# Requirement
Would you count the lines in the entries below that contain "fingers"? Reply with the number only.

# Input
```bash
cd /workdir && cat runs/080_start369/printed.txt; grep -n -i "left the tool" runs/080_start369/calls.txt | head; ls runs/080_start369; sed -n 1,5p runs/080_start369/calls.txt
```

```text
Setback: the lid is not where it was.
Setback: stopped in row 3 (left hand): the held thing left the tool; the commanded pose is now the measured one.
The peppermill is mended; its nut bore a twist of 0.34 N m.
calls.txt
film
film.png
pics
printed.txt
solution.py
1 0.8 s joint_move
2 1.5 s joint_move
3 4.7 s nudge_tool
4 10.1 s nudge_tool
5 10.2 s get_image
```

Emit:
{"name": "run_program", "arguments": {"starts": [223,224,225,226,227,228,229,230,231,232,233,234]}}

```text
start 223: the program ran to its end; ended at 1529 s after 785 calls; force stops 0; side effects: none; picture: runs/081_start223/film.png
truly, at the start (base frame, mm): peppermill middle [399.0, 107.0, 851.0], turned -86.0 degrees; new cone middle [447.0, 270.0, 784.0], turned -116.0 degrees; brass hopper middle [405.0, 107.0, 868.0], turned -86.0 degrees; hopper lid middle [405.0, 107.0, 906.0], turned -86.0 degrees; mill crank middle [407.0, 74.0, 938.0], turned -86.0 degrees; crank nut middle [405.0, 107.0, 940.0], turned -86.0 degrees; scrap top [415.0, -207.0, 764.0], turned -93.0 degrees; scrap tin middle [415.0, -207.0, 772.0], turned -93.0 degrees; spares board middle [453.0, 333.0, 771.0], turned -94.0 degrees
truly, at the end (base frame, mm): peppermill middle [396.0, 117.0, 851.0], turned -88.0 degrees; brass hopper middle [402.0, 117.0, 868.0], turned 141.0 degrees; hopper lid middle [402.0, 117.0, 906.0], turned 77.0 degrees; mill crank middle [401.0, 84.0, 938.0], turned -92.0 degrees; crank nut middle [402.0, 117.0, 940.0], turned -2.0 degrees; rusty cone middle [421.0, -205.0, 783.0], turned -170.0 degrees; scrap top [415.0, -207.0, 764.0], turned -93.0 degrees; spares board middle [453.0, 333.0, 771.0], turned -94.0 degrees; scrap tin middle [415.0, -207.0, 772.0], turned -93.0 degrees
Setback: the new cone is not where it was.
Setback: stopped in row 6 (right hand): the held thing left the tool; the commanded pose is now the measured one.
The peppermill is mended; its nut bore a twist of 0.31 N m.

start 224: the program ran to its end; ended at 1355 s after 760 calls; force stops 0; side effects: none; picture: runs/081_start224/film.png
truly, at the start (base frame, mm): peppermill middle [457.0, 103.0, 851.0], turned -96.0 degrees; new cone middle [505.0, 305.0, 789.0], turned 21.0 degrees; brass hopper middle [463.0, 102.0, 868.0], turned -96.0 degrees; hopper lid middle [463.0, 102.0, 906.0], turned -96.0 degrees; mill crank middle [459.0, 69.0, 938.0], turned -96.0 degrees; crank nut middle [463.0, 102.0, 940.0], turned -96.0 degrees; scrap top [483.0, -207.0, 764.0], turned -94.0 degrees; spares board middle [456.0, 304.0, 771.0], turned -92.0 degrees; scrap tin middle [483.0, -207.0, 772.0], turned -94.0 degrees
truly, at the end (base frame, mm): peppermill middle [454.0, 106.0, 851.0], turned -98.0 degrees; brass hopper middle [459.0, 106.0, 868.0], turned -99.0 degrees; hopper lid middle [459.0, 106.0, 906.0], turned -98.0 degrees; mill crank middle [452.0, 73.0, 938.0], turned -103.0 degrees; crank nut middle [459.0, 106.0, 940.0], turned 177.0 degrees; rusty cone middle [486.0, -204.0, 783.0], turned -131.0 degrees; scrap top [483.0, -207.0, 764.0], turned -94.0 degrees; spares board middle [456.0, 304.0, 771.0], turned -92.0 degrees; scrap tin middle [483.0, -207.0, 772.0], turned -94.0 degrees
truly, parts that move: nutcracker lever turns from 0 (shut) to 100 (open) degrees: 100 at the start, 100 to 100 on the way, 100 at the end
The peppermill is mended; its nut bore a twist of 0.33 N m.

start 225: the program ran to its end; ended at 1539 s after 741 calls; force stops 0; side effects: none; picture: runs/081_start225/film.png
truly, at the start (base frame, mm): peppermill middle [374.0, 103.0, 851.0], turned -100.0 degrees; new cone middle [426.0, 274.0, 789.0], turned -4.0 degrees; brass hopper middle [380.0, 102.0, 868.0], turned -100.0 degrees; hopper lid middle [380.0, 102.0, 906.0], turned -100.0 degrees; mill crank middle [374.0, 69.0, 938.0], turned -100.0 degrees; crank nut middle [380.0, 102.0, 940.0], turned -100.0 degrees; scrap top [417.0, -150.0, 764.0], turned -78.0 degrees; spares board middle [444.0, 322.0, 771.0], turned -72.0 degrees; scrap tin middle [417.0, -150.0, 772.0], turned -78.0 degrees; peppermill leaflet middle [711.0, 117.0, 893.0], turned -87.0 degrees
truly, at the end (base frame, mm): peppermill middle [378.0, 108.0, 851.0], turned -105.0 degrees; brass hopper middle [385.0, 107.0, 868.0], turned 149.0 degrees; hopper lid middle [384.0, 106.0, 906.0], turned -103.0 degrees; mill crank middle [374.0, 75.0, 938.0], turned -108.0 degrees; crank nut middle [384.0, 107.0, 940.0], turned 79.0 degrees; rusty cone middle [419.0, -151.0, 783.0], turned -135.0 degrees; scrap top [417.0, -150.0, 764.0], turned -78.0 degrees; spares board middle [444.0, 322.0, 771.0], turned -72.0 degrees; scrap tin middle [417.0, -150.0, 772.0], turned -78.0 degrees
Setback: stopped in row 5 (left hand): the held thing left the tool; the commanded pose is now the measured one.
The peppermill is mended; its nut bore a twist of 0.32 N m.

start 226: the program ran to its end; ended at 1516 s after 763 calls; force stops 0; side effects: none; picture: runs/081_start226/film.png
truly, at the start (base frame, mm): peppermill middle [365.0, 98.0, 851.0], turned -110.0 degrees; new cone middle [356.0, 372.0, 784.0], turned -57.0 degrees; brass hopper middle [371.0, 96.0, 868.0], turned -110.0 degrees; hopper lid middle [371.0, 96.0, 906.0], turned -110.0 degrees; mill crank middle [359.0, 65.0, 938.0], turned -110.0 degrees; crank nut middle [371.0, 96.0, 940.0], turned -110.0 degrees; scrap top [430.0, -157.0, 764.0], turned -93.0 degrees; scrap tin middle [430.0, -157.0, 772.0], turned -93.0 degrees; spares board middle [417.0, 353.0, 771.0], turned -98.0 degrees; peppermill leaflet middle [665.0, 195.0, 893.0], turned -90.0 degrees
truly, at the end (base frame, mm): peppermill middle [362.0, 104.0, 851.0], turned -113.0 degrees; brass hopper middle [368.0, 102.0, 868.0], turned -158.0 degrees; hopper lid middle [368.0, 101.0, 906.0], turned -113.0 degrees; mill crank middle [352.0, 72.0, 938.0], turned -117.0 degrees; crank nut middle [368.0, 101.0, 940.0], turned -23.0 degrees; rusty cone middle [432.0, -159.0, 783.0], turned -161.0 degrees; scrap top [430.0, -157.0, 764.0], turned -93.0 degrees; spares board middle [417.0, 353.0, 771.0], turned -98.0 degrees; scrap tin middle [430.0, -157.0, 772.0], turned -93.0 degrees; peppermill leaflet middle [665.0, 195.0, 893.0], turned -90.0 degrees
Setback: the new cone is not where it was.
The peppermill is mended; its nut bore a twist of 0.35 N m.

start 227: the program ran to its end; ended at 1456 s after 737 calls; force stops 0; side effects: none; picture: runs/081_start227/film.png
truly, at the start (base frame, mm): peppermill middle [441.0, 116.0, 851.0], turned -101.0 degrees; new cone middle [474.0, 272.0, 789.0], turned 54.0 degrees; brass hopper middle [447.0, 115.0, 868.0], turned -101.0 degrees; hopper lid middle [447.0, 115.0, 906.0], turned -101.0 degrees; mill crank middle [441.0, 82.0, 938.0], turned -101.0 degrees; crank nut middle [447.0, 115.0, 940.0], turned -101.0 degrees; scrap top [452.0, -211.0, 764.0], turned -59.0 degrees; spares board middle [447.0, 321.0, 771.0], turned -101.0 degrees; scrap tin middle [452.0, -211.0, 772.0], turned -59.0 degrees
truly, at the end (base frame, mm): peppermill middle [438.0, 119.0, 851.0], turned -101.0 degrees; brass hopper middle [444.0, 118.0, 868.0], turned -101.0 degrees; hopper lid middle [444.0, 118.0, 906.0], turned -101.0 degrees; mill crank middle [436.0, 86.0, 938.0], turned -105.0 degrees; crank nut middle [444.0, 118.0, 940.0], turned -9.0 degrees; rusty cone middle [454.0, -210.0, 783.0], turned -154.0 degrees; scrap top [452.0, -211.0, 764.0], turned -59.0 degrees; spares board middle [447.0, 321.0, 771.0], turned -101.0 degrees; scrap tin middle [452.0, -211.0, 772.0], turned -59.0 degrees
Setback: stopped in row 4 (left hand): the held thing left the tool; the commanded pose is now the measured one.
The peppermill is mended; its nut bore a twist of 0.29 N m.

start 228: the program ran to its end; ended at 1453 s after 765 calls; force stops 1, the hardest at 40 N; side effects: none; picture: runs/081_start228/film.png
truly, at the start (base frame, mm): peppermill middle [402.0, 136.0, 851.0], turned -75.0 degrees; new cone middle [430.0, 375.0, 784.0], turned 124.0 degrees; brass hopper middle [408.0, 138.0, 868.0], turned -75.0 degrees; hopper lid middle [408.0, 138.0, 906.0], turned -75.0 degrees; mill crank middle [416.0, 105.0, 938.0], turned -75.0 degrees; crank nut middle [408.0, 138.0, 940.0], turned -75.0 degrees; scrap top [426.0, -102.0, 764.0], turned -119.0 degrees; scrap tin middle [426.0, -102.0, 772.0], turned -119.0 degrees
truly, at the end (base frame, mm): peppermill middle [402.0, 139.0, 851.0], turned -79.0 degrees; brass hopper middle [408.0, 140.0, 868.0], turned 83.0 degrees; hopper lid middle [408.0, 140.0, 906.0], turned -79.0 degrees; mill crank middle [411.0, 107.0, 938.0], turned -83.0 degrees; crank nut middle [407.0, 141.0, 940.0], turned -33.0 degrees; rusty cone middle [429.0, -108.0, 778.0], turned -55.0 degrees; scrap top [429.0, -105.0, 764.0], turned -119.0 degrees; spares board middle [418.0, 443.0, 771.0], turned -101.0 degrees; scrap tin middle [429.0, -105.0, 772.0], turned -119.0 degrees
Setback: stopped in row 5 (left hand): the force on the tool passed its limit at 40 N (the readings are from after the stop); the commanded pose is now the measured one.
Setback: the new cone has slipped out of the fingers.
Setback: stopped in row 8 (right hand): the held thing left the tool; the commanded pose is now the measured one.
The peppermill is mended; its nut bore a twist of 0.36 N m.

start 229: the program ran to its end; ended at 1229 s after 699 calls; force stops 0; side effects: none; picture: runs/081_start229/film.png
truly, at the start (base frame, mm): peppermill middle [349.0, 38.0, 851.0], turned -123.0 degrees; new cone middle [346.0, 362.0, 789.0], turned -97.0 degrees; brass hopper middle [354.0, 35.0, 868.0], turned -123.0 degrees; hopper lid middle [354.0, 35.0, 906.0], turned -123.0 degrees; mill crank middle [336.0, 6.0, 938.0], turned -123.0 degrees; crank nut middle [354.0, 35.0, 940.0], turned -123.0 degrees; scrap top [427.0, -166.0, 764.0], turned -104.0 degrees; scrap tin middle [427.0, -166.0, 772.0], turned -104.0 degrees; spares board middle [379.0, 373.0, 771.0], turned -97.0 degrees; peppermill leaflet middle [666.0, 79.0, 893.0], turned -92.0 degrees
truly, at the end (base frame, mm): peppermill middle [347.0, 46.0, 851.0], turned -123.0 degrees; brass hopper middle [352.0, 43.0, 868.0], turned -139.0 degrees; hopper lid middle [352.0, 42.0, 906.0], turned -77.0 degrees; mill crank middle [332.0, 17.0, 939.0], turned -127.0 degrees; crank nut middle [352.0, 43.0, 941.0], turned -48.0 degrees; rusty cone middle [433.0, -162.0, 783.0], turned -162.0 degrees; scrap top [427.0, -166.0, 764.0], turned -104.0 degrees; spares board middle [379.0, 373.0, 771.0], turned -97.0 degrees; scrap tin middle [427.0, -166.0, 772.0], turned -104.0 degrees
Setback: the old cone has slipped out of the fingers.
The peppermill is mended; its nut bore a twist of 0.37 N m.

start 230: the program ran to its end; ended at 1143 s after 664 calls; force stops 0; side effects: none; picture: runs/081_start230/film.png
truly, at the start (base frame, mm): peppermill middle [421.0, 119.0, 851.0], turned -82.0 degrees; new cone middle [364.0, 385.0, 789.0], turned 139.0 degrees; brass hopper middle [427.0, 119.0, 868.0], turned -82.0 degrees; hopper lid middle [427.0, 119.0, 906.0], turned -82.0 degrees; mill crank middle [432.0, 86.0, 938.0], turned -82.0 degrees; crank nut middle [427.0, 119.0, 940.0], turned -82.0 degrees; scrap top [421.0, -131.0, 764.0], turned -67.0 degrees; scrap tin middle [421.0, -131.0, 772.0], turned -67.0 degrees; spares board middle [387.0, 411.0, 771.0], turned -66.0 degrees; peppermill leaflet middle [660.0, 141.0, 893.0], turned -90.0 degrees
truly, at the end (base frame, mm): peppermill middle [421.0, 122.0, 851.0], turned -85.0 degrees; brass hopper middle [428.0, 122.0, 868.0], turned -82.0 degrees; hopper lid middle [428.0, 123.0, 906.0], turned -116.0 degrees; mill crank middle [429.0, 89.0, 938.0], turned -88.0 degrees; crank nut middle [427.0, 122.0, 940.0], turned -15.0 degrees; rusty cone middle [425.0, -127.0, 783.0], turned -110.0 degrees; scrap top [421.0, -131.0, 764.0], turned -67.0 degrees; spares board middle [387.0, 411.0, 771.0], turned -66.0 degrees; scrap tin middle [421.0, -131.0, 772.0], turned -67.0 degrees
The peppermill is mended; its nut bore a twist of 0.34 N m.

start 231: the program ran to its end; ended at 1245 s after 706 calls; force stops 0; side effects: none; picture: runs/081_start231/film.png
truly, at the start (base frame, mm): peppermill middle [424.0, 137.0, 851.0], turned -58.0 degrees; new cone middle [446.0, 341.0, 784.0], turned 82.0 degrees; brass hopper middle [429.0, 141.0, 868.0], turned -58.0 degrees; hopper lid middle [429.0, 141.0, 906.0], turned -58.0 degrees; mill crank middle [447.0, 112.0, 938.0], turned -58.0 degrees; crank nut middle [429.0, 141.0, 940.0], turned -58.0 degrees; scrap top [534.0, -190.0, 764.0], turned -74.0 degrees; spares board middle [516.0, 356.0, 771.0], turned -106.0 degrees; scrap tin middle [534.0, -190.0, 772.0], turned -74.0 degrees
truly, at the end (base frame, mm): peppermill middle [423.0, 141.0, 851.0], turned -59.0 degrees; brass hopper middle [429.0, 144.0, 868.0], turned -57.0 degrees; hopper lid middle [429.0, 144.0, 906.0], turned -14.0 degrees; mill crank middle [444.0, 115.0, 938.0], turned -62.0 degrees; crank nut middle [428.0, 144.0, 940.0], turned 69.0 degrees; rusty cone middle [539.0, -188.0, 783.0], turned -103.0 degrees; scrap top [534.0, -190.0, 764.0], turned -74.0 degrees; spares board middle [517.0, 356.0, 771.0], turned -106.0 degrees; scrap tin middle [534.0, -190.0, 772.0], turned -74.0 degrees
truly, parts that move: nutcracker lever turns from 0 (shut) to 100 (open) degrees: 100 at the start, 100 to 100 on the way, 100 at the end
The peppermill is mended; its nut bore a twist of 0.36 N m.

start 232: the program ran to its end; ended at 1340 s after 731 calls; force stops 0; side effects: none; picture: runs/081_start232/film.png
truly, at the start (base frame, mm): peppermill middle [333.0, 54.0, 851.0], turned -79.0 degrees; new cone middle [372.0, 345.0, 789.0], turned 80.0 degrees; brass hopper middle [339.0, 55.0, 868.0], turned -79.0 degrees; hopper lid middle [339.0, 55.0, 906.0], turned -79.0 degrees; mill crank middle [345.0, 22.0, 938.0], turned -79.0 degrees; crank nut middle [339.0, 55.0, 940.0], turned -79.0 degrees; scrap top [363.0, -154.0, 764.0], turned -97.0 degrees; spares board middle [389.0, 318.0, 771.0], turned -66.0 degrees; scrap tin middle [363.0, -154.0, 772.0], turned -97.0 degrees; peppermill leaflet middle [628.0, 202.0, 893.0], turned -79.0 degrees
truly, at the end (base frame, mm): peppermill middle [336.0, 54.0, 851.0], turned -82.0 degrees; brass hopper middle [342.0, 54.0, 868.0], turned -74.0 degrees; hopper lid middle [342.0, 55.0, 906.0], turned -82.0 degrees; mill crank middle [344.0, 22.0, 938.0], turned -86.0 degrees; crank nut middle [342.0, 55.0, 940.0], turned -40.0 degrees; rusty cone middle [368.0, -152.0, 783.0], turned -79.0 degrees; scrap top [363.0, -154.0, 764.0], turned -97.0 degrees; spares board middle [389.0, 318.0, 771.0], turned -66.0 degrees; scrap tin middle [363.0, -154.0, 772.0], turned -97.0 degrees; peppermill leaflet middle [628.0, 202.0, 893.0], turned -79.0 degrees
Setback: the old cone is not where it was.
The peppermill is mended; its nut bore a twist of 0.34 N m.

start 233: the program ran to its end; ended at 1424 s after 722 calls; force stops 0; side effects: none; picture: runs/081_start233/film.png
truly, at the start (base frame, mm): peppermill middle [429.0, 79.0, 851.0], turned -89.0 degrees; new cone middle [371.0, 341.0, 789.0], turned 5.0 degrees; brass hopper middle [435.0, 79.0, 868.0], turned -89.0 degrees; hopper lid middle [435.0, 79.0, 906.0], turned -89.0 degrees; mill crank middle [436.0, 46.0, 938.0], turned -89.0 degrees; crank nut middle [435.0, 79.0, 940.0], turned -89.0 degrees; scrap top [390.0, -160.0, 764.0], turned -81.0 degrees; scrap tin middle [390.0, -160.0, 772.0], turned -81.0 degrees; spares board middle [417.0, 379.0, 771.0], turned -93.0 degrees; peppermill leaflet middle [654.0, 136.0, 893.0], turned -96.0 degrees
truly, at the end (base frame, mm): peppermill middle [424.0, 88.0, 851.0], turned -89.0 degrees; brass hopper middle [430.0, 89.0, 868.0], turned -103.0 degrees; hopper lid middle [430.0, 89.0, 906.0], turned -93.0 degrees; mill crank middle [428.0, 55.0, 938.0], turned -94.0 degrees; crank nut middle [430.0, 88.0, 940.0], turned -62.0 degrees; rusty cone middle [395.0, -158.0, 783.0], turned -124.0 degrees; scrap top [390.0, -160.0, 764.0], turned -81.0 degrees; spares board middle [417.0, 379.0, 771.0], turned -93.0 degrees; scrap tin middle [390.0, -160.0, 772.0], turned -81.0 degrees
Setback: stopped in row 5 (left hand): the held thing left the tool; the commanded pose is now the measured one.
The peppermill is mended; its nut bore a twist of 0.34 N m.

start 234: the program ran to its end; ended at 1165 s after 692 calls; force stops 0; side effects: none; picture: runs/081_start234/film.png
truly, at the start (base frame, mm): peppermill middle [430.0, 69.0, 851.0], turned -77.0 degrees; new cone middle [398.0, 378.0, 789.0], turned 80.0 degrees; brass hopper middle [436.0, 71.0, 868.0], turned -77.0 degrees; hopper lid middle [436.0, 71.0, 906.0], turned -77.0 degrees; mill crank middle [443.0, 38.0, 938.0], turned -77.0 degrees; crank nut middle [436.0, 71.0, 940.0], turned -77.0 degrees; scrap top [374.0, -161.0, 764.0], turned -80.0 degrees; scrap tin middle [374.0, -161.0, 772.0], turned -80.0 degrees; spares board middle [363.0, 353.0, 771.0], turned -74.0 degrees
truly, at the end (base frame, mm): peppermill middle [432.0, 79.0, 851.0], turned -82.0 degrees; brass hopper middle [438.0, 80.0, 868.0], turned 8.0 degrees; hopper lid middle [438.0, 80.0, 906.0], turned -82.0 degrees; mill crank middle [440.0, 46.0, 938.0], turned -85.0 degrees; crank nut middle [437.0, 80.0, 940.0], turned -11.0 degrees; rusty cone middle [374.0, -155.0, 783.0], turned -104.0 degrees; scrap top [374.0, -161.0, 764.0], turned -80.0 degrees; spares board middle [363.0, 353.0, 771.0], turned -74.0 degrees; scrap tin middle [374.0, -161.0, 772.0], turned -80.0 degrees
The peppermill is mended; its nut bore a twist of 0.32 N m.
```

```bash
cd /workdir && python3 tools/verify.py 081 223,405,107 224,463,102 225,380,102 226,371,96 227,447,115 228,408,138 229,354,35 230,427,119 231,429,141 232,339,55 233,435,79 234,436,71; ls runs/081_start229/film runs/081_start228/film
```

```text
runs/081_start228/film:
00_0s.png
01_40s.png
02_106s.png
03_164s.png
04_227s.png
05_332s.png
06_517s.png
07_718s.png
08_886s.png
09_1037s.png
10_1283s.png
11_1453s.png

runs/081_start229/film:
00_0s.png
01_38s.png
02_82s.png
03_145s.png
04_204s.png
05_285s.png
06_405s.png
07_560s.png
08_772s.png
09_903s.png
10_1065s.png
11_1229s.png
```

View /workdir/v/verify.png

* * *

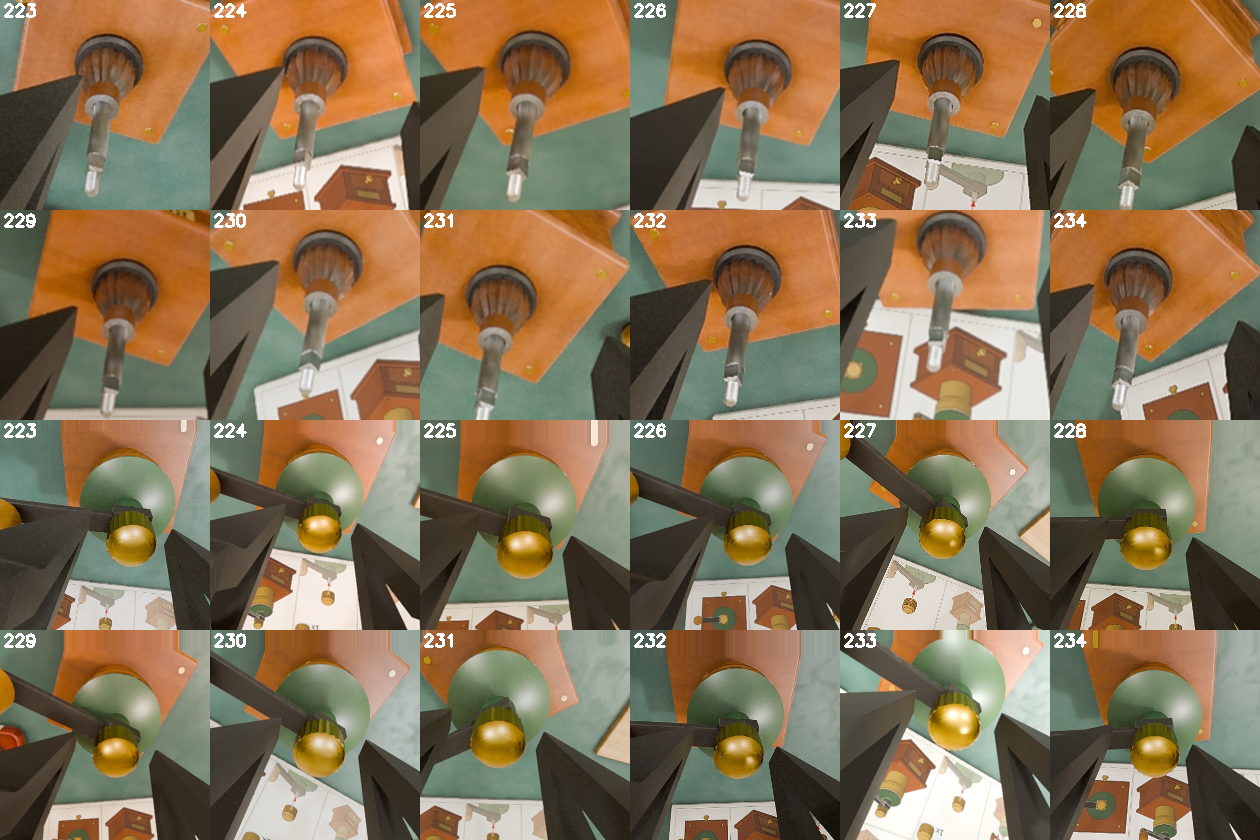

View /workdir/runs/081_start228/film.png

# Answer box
2